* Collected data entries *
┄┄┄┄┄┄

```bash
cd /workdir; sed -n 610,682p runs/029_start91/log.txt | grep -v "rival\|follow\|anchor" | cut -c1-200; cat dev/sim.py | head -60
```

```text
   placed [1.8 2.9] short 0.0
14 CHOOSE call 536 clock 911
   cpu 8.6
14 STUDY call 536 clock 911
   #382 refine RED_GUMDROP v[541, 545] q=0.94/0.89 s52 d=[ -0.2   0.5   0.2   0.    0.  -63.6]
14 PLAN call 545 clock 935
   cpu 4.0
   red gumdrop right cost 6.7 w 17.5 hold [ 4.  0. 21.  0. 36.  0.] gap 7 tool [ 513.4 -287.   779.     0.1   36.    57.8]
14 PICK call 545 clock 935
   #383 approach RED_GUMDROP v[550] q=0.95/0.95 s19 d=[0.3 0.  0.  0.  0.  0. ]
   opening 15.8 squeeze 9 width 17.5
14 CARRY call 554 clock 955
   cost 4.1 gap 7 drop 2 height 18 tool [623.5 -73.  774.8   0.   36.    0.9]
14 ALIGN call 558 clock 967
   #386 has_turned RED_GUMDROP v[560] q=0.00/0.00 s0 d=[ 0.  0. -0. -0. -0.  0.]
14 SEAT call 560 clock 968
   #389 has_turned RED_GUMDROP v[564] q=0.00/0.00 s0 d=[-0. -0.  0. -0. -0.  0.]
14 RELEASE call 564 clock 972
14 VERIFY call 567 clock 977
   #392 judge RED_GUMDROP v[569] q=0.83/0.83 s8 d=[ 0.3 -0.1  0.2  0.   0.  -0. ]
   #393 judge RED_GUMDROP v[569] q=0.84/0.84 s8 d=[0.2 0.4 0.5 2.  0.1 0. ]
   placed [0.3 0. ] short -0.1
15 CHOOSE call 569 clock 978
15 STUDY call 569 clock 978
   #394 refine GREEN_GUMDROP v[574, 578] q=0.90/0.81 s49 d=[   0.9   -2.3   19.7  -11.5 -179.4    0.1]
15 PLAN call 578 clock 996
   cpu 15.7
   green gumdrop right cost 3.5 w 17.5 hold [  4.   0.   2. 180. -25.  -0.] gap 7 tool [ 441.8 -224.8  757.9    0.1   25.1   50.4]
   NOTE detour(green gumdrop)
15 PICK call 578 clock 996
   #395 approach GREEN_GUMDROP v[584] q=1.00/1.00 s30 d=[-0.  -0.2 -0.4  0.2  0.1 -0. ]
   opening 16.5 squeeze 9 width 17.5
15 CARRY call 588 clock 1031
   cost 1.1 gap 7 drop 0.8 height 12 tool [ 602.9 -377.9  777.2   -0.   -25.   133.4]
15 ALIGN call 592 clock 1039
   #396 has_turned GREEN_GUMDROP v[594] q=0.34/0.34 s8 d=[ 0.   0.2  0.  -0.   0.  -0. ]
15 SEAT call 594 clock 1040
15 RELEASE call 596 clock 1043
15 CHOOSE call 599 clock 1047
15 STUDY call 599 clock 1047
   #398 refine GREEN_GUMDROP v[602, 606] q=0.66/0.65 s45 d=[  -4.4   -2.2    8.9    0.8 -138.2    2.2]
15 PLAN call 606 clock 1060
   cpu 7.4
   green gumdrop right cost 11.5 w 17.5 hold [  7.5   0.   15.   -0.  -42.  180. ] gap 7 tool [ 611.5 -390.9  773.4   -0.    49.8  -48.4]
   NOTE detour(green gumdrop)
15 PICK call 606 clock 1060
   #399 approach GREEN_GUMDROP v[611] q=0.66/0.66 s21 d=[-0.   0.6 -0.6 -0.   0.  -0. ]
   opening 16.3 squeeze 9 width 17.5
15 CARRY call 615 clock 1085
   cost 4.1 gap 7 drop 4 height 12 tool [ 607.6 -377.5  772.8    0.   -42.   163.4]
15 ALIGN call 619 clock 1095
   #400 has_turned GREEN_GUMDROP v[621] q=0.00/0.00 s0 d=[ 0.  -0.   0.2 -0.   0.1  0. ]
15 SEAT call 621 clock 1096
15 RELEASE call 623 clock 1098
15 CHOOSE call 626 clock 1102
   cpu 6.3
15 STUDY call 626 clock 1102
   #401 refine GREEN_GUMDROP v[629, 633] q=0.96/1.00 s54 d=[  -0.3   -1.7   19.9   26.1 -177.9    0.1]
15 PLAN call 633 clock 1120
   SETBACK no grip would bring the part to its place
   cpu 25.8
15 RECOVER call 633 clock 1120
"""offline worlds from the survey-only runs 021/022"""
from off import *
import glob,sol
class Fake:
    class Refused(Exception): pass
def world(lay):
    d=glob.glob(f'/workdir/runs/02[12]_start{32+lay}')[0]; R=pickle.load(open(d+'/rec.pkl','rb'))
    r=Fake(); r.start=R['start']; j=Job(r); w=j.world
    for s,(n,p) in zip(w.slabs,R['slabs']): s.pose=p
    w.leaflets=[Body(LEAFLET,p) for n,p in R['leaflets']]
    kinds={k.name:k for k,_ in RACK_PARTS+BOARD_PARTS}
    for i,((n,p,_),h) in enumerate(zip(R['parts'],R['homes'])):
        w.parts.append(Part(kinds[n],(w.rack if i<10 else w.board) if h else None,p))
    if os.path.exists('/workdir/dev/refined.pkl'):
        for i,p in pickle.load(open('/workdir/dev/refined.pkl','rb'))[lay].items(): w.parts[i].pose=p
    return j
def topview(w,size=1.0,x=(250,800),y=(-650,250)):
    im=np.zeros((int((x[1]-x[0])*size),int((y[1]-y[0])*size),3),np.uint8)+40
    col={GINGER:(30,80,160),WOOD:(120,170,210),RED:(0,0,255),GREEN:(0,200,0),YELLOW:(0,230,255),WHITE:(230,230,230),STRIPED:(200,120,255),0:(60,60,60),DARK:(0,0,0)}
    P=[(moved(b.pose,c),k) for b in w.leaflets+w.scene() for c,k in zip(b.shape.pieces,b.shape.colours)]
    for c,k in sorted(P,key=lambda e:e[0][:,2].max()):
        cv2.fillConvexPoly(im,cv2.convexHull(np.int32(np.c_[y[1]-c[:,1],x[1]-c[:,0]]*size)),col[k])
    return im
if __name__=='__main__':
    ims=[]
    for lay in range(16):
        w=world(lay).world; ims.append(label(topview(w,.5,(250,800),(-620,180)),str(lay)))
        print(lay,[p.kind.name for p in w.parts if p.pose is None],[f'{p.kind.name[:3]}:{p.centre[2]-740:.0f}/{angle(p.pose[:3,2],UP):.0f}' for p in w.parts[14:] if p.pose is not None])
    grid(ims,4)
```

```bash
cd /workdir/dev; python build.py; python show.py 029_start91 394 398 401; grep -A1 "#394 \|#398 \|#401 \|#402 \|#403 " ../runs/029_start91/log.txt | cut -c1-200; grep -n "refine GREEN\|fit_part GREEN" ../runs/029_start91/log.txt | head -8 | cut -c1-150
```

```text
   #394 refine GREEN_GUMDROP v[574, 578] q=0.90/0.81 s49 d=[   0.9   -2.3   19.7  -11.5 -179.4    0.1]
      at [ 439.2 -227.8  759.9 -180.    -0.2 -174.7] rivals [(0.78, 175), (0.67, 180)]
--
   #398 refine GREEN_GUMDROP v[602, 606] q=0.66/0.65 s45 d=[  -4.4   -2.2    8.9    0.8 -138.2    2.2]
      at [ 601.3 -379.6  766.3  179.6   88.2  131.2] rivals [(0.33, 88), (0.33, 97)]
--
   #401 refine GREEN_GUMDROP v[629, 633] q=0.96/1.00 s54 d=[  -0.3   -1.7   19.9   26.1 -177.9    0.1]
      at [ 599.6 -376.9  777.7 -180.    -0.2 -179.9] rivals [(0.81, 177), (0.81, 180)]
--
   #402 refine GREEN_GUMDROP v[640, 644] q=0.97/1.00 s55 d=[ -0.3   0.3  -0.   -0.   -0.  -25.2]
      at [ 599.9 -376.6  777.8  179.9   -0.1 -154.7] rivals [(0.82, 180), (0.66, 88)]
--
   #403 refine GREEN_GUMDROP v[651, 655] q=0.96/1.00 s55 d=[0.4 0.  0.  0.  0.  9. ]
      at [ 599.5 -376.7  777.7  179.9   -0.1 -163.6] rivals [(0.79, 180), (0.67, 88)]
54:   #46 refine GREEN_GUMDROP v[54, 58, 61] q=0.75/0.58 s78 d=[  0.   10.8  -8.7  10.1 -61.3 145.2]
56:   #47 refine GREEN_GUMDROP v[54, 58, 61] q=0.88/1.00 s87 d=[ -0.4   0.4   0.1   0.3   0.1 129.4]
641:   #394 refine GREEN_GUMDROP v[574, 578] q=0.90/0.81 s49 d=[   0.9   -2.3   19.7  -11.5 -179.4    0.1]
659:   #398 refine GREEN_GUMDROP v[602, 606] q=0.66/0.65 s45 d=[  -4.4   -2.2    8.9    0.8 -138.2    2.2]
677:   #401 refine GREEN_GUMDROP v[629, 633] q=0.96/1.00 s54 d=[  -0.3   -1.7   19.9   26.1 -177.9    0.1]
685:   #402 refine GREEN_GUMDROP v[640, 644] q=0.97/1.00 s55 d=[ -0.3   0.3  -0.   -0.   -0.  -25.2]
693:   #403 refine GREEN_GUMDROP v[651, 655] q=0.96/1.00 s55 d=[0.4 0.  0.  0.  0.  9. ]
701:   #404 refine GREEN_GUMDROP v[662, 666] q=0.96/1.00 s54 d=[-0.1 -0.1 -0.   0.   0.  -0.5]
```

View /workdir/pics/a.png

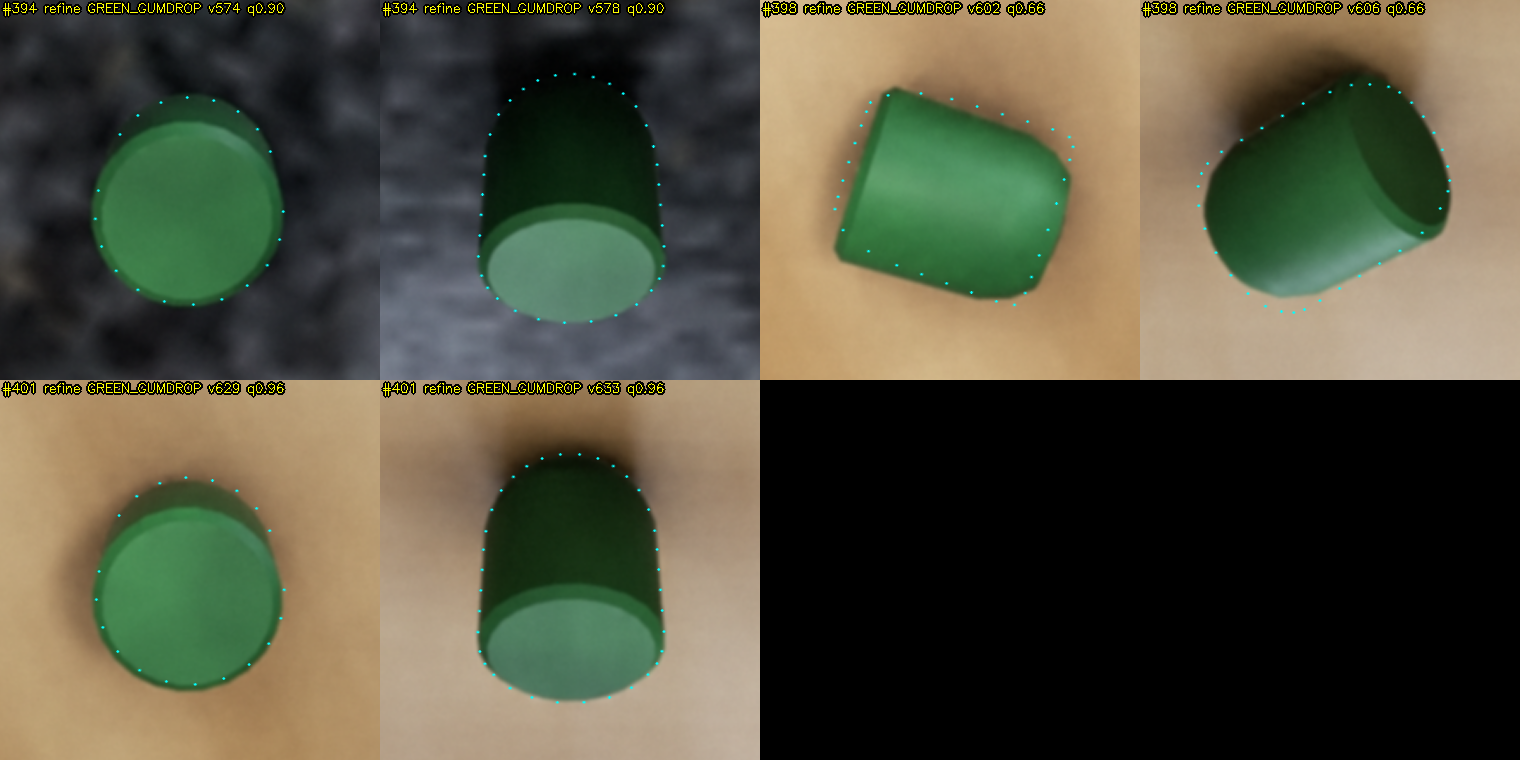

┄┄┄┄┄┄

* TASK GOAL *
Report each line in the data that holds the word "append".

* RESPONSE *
        w.parts.append(Part(kinds[n],(w.rack if i<10 else w.board) if h else None,p))
        w=world(lay).world; ims.append(label(topview(w,.5,(250,800),(-620,180)),str(lay)))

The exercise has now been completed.